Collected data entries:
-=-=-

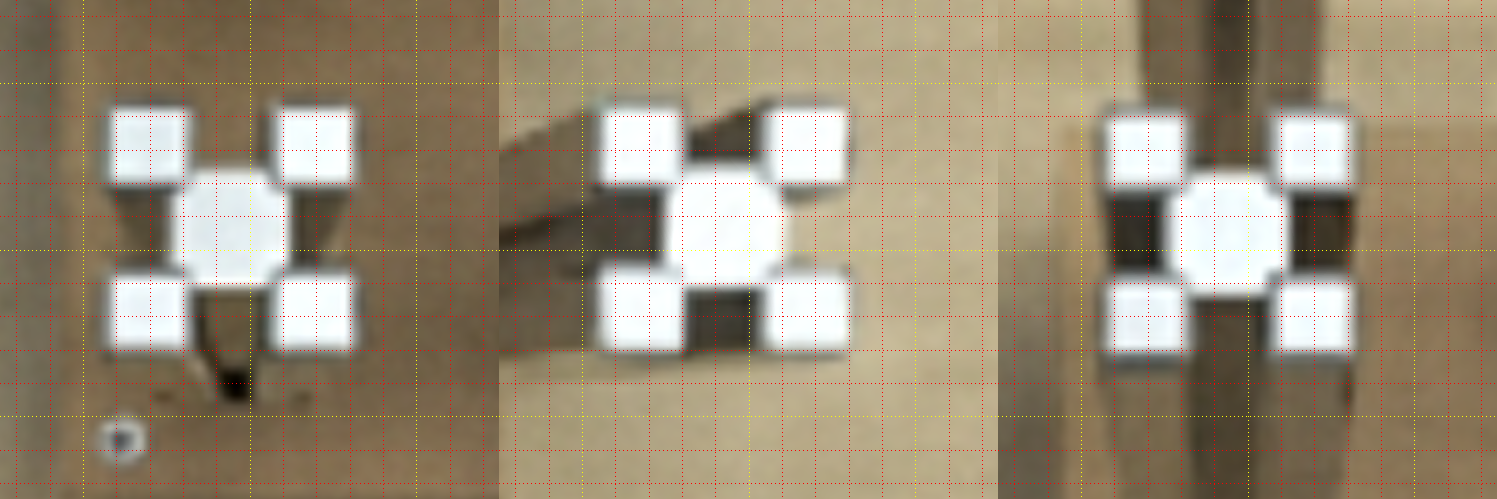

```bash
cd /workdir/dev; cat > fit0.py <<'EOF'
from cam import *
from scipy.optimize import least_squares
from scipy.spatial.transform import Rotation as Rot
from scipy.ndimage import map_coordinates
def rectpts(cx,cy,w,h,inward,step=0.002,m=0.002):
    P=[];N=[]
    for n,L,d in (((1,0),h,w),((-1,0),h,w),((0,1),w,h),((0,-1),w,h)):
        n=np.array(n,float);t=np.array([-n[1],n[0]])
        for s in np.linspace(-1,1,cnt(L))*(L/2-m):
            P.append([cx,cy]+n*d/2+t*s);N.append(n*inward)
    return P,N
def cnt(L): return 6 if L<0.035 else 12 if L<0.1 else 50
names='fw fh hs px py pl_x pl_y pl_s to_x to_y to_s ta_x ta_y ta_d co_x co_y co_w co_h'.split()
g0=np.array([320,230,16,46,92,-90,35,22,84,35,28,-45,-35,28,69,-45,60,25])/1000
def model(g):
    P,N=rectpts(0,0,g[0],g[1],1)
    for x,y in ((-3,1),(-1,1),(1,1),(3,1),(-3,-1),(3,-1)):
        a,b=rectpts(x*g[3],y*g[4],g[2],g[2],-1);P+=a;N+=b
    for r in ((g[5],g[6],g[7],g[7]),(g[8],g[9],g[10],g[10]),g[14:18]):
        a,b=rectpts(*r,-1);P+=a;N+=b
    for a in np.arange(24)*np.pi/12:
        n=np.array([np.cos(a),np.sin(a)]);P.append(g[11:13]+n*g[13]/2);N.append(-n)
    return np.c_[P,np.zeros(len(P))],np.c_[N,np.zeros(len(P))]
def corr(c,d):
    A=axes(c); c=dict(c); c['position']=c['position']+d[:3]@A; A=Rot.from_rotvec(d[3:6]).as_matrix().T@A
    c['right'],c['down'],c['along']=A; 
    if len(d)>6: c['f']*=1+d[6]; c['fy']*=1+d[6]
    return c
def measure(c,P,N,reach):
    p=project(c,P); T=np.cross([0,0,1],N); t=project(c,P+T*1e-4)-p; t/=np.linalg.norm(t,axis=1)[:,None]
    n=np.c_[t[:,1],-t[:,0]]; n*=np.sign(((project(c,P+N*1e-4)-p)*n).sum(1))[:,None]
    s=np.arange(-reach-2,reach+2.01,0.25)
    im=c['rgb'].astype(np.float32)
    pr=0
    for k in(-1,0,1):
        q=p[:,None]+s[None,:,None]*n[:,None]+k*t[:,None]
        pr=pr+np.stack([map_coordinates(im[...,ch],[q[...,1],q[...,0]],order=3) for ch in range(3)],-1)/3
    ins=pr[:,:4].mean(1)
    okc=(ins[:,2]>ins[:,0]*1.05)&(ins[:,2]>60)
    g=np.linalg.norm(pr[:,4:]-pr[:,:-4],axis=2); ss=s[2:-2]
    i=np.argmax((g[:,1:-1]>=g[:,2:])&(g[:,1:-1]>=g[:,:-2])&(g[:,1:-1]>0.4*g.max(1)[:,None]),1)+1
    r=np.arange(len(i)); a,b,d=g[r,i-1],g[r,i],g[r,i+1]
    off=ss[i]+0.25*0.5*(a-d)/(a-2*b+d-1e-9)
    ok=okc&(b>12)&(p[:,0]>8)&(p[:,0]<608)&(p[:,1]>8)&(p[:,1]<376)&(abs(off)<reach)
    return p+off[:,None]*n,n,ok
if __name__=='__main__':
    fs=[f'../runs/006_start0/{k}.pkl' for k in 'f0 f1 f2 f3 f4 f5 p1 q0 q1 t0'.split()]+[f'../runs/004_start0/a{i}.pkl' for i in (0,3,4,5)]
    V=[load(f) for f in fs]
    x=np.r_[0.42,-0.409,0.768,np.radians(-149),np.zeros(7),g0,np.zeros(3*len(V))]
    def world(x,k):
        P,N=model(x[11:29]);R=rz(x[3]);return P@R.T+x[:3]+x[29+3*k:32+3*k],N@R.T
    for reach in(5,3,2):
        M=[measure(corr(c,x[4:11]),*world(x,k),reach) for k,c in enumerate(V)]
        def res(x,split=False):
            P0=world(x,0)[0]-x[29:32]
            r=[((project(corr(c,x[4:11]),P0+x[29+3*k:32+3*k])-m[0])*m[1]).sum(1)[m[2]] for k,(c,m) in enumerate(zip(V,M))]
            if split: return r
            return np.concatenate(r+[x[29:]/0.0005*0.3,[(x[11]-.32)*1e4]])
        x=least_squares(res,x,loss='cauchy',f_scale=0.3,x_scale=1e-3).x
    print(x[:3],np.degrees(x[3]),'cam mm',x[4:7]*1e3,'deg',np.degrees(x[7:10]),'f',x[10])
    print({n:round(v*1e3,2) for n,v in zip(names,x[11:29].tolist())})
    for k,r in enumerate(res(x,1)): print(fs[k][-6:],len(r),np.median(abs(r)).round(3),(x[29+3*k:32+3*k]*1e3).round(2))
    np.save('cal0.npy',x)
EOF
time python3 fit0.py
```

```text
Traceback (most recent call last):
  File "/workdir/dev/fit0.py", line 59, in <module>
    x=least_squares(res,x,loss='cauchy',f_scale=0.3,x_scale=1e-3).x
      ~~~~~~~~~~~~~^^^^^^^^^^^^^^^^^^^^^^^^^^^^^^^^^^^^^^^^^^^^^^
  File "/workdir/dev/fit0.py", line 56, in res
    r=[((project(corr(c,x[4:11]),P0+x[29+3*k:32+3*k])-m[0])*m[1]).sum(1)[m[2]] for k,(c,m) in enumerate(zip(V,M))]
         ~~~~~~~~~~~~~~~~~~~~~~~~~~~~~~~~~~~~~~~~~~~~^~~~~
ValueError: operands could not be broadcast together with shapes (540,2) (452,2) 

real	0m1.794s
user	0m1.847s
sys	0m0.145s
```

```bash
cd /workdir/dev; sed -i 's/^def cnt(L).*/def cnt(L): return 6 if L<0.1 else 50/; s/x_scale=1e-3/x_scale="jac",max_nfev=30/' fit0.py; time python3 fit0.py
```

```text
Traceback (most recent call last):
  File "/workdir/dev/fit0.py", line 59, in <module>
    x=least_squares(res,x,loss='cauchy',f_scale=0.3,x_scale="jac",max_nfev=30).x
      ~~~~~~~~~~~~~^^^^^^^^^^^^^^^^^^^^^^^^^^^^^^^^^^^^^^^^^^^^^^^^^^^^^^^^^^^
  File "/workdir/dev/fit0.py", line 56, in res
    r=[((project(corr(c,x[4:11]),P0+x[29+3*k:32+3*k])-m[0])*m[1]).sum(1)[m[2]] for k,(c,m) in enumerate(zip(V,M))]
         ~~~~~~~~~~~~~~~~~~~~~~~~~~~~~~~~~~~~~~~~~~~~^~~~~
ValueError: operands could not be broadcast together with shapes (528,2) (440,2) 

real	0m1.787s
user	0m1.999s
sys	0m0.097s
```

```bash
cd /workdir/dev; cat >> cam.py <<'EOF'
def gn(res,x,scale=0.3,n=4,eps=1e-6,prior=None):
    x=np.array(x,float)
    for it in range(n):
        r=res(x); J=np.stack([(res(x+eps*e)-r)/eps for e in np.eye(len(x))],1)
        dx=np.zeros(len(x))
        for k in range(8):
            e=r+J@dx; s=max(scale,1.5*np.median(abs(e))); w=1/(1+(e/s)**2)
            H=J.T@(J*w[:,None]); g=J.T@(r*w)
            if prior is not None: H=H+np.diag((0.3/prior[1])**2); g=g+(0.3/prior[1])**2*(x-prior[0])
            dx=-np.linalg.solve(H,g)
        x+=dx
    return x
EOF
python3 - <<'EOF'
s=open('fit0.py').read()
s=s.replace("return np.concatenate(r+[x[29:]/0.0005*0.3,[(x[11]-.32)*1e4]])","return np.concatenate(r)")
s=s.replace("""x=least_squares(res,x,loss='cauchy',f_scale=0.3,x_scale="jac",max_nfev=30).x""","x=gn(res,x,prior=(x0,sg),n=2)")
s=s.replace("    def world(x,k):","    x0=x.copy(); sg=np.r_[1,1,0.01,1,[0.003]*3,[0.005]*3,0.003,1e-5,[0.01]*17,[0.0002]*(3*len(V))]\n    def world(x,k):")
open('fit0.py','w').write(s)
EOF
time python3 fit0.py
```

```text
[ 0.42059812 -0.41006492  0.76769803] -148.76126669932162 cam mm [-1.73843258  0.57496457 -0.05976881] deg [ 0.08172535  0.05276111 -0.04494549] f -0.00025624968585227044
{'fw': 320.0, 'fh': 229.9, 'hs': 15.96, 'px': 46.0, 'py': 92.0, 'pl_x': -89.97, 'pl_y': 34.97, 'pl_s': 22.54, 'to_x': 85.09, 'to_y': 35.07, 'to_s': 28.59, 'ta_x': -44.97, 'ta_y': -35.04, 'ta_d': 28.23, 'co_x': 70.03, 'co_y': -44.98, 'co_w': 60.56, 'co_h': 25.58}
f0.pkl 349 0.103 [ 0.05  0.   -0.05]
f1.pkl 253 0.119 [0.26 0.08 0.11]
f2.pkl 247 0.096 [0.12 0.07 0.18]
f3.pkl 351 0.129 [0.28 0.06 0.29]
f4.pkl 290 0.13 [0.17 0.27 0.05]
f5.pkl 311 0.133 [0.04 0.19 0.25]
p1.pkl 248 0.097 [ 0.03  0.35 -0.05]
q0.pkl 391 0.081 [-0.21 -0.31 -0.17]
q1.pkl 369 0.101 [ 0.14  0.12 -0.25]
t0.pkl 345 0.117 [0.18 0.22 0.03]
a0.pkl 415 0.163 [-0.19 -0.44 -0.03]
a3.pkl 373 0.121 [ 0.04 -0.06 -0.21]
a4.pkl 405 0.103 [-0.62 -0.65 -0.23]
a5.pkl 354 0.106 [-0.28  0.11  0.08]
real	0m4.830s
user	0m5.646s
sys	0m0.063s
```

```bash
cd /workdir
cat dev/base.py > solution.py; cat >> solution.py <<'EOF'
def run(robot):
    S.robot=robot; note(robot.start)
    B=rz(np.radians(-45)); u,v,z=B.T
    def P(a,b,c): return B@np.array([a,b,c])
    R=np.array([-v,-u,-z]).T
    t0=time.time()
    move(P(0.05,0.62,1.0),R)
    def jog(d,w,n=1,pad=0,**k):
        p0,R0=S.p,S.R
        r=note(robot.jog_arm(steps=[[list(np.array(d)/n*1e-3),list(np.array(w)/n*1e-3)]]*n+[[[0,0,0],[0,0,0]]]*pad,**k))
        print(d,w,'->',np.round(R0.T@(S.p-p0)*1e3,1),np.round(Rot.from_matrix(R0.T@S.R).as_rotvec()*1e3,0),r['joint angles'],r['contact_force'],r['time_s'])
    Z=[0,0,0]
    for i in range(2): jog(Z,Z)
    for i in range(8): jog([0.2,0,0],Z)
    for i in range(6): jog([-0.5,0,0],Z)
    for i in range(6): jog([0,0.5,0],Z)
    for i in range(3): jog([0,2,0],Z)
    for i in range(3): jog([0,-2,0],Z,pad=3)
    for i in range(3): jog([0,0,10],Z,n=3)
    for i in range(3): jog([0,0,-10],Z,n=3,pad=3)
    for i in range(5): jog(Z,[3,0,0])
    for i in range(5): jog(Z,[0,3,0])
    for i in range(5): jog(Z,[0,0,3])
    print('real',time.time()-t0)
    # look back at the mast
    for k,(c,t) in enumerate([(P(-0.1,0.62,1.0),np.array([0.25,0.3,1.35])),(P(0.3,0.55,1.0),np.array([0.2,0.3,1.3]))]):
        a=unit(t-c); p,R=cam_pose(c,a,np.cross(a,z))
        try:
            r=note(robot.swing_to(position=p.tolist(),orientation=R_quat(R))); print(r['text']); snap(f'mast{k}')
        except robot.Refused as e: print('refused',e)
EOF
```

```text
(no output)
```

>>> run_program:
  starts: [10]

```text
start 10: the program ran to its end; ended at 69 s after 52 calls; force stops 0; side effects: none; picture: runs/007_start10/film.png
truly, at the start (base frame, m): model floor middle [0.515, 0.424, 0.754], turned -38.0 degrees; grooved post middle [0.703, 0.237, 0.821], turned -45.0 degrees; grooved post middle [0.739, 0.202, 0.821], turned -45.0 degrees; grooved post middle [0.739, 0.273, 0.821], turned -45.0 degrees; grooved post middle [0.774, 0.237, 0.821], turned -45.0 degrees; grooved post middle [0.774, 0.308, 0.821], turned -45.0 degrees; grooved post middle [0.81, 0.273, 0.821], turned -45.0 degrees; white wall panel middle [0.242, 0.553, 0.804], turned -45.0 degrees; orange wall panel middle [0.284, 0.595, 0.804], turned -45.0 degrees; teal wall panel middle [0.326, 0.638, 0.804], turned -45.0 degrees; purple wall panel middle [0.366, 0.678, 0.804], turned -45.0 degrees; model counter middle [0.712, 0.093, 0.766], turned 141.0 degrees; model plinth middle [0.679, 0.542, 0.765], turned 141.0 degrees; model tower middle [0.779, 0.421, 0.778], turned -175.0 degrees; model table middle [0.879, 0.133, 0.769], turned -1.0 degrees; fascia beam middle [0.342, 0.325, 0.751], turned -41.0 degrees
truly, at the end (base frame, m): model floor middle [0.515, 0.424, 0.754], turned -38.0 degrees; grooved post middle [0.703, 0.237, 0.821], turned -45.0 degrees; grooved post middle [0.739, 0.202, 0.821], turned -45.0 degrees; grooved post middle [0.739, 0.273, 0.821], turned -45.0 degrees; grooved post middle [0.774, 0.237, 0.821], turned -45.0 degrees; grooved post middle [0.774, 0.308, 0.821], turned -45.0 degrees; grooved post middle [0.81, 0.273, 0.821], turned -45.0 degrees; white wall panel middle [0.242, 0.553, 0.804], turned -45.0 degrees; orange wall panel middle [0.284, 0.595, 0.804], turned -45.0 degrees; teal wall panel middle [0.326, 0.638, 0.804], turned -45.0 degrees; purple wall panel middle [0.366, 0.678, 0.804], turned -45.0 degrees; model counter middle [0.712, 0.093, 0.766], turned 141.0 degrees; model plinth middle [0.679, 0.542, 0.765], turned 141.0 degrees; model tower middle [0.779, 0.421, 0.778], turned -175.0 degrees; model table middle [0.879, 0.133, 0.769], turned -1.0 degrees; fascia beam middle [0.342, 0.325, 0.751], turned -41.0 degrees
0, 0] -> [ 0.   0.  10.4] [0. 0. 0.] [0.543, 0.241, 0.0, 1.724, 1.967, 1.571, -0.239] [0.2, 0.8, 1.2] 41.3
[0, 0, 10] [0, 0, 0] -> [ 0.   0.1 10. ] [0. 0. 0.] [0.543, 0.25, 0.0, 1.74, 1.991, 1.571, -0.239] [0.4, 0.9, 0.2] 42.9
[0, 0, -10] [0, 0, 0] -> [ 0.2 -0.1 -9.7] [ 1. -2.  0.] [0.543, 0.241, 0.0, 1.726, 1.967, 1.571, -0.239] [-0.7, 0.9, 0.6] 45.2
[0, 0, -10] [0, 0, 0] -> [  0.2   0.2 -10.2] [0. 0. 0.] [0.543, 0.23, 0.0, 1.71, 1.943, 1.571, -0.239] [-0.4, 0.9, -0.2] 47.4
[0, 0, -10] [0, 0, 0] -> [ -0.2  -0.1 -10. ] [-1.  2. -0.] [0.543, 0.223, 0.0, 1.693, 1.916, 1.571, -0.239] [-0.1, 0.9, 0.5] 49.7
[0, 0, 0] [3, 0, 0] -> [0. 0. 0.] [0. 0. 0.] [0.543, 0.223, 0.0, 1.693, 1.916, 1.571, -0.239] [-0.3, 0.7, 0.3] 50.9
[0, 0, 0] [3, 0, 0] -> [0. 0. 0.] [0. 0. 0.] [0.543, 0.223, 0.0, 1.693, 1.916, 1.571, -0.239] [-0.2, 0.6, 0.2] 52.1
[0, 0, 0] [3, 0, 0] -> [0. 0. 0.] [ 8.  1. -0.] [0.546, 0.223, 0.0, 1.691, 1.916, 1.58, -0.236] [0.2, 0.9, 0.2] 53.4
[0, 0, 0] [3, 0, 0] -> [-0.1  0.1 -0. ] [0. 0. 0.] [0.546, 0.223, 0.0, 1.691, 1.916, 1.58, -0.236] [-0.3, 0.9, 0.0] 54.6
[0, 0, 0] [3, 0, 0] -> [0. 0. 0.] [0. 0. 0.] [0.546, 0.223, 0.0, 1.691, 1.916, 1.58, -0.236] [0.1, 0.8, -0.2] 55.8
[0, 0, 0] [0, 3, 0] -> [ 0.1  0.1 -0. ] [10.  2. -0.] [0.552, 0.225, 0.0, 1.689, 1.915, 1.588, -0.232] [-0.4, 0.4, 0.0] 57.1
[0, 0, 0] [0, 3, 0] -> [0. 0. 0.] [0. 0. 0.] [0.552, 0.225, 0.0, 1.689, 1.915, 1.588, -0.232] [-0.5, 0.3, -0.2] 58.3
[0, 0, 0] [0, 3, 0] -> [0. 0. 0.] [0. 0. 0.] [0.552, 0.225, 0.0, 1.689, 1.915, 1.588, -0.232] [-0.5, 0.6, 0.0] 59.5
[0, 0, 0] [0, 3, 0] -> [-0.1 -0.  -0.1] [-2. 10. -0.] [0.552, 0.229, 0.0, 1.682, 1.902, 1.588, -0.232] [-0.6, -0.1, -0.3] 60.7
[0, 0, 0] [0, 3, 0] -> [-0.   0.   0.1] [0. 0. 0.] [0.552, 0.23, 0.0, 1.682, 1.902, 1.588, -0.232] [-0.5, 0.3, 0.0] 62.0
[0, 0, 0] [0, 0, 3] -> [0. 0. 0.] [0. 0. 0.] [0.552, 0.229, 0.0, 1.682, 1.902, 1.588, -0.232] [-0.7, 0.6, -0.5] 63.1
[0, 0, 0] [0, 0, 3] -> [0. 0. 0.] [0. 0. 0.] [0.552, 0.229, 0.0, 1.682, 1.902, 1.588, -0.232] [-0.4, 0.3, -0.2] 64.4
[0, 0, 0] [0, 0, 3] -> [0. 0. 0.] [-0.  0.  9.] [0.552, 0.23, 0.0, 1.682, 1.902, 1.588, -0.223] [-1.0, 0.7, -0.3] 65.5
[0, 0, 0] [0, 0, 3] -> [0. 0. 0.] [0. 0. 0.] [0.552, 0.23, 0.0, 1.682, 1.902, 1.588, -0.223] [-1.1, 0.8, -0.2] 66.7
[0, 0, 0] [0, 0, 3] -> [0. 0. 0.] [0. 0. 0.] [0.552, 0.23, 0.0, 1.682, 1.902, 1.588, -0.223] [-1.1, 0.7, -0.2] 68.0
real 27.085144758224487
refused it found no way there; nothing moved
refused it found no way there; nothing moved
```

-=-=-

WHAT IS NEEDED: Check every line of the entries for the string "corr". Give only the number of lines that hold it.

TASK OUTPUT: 5